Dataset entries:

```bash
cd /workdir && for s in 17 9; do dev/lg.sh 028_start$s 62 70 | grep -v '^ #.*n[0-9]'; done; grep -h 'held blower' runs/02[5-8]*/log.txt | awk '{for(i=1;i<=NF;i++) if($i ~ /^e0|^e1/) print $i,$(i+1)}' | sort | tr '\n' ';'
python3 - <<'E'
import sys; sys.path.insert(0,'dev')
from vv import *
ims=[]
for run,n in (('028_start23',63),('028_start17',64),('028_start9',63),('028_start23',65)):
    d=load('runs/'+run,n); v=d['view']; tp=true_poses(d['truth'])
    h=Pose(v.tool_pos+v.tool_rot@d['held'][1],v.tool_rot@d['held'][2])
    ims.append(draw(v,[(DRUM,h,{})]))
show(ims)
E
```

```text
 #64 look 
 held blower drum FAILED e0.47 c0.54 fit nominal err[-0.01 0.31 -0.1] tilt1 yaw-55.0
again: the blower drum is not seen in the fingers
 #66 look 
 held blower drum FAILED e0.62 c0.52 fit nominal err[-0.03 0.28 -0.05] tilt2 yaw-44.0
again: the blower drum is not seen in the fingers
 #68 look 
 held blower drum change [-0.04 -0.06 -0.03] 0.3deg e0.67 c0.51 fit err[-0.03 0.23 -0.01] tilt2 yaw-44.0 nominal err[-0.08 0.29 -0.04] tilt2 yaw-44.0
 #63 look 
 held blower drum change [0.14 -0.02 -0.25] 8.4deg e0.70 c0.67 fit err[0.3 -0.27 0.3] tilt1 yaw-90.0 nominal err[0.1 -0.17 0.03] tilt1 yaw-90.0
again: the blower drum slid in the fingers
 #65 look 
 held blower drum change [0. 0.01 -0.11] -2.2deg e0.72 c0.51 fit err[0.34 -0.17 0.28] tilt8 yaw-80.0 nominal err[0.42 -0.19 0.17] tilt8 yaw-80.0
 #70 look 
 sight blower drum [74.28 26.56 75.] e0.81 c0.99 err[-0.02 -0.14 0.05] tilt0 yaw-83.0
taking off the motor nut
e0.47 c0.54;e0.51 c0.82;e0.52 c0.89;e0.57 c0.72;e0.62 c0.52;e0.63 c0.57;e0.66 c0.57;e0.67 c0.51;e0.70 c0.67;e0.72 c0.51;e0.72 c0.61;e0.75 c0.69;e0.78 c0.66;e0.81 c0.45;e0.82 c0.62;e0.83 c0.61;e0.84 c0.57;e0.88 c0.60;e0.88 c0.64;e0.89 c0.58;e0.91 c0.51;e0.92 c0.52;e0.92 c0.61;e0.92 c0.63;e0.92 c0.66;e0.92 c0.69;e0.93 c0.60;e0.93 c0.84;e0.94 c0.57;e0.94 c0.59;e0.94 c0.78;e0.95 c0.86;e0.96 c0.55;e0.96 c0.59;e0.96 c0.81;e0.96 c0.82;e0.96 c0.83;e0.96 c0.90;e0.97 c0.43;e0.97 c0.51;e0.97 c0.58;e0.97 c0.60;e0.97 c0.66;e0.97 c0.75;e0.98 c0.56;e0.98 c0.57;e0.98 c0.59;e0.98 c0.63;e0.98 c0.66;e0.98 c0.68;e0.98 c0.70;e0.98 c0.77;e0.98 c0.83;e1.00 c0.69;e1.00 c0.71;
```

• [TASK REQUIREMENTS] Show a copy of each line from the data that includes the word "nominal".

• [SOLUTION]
 held blower drum FAILED e0.47 c0.54 fit nominal err[-0.01 0.31 -0.1] tilt1 yaw-55.0
 held blower drum FAILED e0.62 c0.52 fit nominal err[-0.03 0.28 -0.05] tilt2 yaw-44.0
 held blower drum change [-0.04 -0.06 -0.03] 0.3deg e0.67 c0.51 fit err[-0.03 0.23 -0.01] tilt2 yaw-44.0 nominal err[-0.08 0.29 -0.04] tilt2 yaw-44.0
 held blower drum change [0.14 -0.02 -0.25] 8.4deg e0.70 c0.67 fit err[0.3 -0.27 0.3] tilt1 yaw-90.0 nominal err[0.1 -0.17 0.03] tilt1 yaw-90.0
 held blower drum change [0. 0.01 -0.11] -2.2deg e0.72 c0.51 fit err[0.34 -0.17 0.28] tilt8 yaw-80.0 nominal err[0.42 -0.19 0.17] tilt8 yaw-80.0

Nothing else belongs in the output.